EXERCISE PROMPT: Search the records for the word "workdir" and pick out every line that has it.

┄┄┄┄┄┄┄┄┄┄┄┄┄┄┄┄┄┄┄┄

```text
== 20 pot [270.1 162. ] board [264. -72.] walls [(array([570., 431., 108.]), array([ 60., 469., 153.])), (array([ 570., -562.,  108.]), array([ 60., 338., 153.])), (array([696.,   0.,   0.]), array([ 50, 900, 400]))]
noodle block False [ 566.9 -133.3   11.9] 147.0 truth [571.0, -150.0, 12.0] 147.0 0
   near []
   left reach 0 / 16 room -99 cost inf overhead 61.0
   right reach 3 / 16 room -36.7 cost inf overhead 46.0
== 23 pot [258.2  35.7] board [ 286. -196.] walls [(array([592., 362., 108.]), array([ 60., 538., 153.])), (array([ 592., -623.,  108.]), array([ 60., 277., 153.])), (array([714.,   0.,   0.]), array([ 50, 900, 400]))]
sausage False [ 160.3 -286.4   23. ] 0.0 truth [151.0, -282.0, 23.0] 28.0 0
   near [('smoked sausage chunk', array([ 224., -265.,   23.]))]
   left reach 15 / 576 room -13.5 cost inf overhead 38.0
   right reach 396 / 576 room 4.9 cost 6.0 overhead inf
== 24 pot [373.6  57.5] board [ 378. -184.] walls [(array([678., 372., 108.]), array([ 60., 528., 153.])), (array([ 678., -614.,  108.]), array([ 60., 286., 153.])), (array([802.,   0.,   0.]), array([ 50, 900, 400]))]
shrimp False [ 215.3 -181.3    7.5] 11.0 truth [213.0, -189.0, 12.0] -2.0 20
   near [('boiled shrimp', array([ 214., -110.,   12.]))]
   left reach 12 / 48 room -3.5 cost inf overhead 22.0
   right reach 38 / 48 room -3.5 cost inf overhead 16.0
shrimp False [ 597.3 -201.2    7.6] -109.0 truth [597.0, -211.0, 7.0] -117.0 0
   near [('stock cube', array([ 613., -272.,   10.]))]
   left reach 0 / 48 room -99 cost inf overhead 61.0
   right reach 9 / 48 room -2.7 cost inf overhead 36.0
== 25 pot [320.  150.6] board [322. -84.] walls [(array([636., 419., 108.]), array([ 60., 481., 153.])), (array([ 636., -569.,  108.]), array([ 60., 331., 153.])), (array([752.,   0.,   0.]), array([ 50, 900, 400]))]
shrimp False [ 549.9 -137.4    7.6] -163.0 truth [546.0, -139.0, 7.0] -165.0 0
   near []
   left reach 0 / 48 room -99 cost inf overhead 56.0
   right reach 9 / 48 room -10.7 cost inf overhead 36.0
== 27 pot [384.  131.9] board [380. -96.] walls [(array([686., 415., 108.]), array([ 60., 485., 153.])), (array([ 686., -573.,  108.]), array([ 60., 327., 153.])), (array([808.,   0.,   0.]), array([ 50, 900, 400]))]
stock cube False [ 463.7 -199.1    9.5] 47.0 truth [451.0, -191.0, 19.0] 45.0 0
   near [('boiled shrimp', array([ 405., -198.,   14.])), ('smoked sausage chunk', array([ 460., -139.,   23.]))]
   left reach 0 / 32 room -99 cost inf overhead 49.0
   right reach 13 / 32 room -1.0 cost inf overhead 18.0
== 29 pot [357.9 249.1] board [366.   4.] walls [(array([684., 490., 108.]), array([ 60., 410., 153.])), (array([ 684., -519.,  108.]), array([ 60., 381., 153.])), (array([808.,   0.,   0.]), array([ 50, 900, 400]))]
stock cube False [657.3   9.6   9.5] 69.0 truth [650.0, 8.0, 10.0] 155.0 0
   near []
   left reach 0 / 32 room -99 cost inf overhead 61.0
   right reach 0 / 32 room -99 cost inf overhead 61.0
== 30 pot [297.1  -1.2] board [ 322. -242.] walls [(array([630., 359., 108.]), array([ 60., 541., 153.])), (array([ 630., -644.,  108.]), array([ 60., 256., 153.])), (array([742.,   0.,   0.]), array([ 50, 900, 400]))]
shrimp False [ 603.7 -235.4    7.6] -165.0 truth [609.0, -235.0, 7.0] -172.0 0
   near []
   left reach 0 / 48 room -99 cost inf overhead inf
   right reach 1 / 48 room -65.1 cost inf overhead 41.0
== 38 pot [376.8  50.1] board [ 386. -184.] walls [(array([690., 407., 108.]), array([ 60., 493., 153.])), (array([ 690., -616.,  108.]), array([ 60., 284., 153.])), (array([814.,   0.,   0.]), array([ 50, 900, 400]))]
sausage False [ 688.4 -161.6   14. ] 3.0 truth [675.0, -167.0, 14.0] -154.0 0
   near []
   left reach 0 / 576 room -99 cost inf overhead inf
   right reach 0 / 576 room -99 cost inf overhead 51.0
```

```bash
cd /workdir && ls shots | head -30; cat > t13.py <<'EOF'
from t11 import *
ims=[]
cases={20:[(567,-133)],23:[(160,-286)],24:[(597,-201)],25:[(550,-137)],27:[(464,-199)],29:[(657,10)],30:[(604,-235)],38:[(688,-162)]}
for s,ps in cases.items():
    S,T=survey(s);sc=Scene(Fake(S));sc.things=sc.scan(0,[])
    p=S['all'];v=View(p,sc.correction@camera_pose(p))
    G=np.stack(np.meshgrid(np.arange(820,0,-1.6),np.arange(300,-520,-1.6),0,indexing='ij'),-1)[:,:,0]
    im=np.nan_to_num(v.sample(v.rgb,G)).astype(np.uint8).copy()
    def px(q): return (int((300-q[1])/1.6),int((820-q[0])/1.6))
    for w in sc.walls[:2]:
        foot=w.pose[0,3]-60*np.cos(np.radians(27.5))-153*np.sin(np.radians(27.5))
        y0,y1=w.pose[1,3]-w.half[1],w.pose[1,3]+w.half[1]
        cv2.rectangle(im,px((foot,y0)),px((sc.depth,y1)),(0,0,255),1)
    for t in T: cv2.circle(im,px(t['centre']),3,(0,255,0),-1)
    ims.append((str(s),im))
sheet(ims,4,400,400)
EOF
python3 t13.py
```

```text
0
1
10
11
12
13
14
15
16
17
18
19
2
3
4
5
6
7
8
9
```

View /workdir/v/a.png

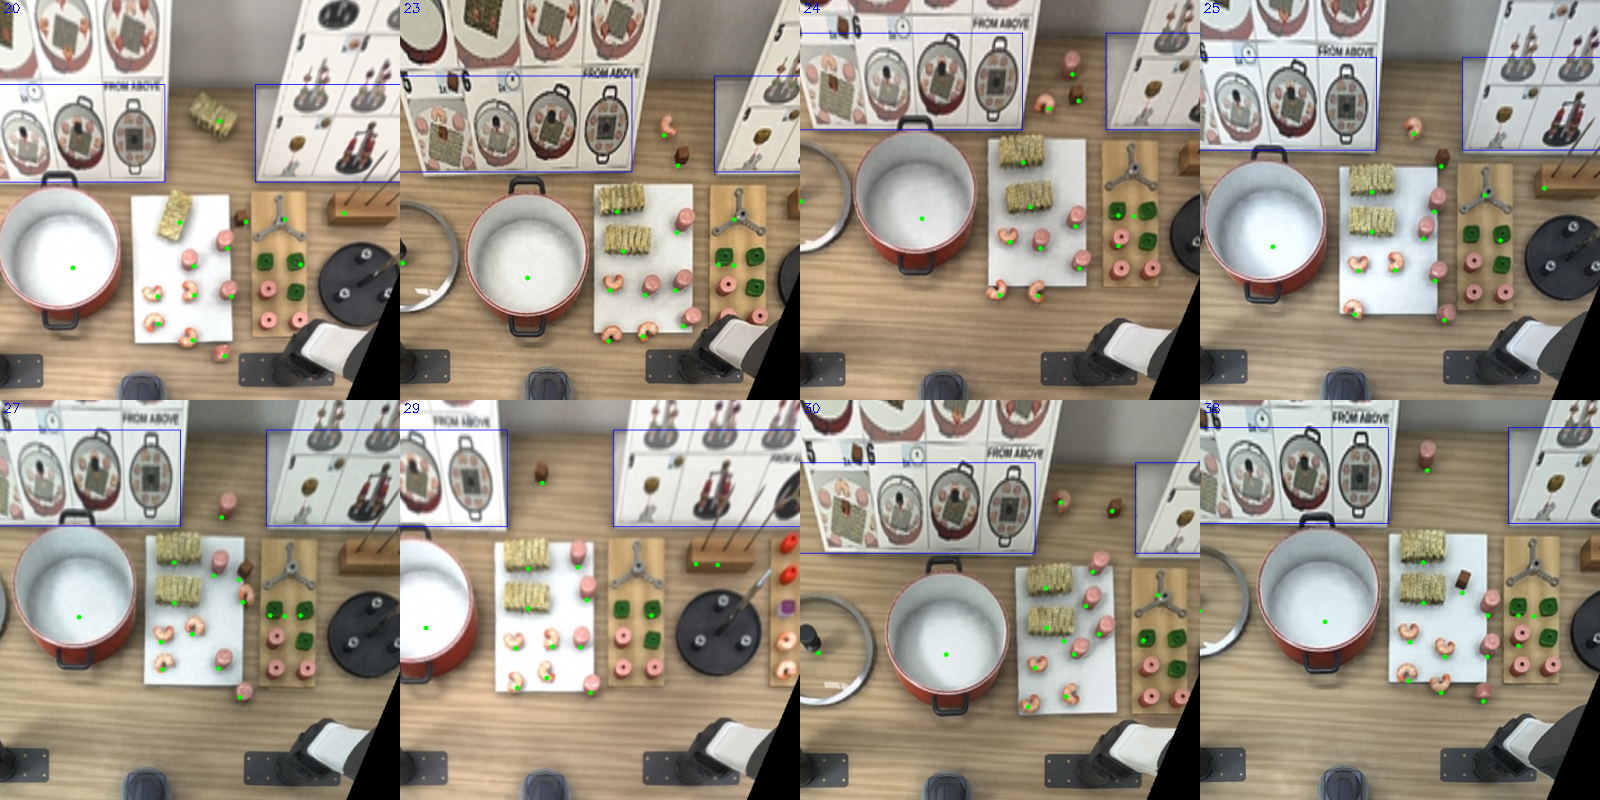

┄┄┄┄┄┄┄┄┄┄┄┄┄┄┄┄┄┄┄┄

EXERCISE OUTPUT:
cd /workdir && ls shots | head -30; cat > t13.py <<'EOF'
View /workdir/v/a.png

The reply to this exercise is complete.